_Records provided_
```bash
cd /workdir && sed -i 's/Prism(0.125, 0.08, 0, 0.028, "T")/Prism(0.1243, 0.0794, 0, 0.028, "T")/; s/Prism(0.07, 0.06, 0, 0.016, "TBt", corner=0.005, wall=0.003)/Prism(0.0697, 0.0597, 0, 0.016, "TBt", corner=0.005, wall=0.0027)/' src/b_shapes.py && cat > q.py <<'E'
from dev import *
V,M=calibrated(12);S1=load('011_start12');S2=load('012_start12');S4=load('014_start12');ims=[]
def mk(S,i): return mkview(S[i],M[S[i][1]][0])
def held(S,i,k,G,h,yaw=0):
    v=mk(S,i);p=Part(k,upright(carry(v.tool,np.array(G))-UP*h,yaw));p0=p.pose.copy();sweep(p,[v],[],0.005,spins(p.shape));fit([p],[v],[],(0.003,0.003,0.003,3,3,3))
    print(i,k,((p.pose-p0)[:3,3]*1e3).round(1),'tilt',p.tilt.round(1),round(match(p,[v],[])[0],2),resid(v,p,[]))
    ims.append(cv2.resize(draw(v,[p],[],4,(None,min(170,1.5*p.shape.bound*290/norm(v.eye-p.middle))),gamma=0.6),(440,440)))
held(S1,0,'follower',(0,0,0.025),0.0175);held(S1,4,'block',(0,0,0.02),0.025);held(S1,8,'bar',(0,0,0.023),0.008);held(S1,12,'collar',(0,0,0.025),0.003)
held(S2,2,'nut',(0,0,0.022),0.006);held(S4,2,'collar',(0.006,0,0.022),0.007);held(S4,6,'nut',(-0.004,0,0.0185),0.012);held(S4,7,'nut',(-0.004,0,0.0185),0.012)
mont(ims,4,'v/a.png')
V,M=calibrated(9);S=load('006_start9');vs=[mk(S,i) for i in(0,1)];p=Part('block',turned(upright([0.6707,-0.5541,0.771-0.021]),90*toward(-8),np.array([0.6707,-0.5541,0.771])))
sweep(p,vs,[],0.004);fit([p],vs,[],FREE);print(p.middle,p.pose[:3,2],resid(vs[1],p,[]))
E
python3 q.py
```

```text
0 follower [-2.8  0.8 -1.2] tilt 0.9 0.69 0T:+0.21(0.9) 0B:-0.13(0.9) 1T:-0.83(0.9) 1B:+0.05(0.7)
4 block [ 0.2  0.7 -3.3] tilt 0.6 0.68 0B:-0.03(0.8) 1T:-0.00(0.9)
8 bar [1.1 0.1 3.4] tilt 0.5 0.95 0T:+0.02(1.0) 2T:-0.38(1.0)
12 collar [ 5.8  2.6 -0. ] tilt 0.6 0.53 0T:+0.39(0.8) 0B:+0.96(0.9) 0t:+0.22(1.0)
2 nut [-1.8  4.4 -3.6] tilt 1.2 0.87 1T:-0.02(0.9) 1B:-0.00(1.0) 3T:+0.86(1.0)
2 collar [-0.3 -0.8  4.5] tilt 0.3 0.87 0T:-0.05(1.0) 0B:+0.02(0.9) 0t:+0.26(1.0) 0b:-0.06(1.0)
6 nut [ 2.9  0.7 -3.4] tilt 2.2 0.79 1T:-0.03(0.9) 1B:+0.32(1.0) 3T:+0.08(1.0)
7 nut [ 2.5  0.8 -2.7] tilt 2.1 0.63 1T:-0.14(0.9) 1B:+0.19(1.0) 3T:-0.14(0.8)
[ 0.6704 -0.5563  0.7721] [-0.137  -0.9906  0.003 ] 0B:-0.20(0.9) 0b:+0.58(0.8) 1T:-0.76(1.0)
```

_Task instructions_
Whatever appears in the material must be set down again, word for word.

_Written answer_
```bash
cd /workdir && sed -i 's/Prism(0.125, 0.08, 0, 0.028, "T")/Prism(0.1243, 0.0794, 0, 0.028, "T")/; s/Prism(0.07, 0.06, 0, 0.016, "TBt", corner=0.005, wall=0.003)/Prism(0.0697, 0.0597, 0, 0.016, "TBt", corner=0.005, wall=0.0027)/' src/b_shapes.py && cat > q.py <<'E'
from dev import *
V,M=calibrated(12);S1=load('011_start12');S2=load('012_start12');S4=load('014_start12');ims=[]
def mk(S,i): return mkview(S[i],M[S[i][1]][0])
def held(S,i,k,G,h,yaw=0):
    v=mk(S,i);p=Part(k,upright(carry(v.tool,np.array(G))-UP*h,yaw));p0=p.pose.copy();sweep(p,[v],[],0.005,spins(p.shape));fit([p],[v],[],(0.003,0.003,0.003,3,3,3))
    print(i,k,((p.pose-p0)[:3,3]*1e3).round(1),'tilt',p.tilt.round(1),round(match(p,[v],[])[0],2),resid(v,p,[]))
    ims.append(cv2.resize(draw(v,[p],[],4,(None,min(170,1.5*p.shape.bound*290/norm(v.eye-p.middle))),gamma=0.6),(440,440)))
held(S1,0,'follower',(0,0,0.025),0.0175);held(S1,4,'block',(0,0,0.02),0.025);held(S1,8,'bar',(0,0,0.023),0.008);held(S1,12,'collar',(0,0,0.025),0.003)
held(S2,2,'nut',(0,0,0.022),0.006);held(S4,2,'collar',(0.006,0,0.022),0.007);held(S4,6,'nut',(-0.004,0,0.0185),0.012);held(S4,7,'nut',(-0.004,0,0.0185),0.012)
mont(ims,4,'v/a.png')
V,M=calibrated(9);S=load('006_start9');vs=[mk(S,i) for i in(0,1)];p=Part('block',turned(upright([0.6707,-0.5541,0.771-0.021]),90*toward(-8),np.array([0.6707,-0.5541,0.771])))
sweep(p,vs,[],0.004);fit([p],vs,[],FREE);print(p.middle,p.pose[:3,2],resid(vs[1],p,[]))
E
python3 q.py
```

```text
0 follower [-2.8  0.8 -1.2] tilt 0.9 0.69 0T:+0.21(0.9) 0B:-0.13(0.9) 1T:-0.83(0.9) 1B:+0.05(0.7)
4 block [ 0.2  0.7 -3.3] tilt 0.6 0.68 0B:-0.03(0.8) 1T:-0.00(0.9)
8 bar [1.1 0.1 3.4] tilt 0.5 0.95 0T:+0.02(1.0) 2T:-0.38(1.0)
12 collar [ 5.8  2.6 -0. ] tilt 0.6 0.53 0T:+0.39(0.8) 0B:+0.96(0.9) 0t:+0.22(1.0)
2 nut [-1.8  4.4 -3.6] tilt 1.2 0.87 1T:-0.02(0.9) 1B:-0.00(1.0) 3T:+0.86(1.0)
2 collar [-0.3 -0.8  4.5] tilt 0.3 0.87 0T:-0.05(1.0) 0B:+0.02(0.9) 0t:+0.26(1.0) 0b:-0.06(1.0)
6 nut [ 2.9  0.7 -3.4] tilt 2.2 0.79 1T:-0.03(0.9) 1B:+0.32(1.0) 3T:+0.08(1.0)
7 nut [ 2.5  0.8 -2.7] tilt 2.1 0.63 1T:-0.14(0.9) 1B:+0.19(1.0) 3T:-0.14(0.8)
[ 0.6704 -0.5563  0.7721] [-0.137  -0.9906  0.003 ] 0B:-0.20(0.9) 0b:+0.58(0.8) 1T:-0.76(1.0)
```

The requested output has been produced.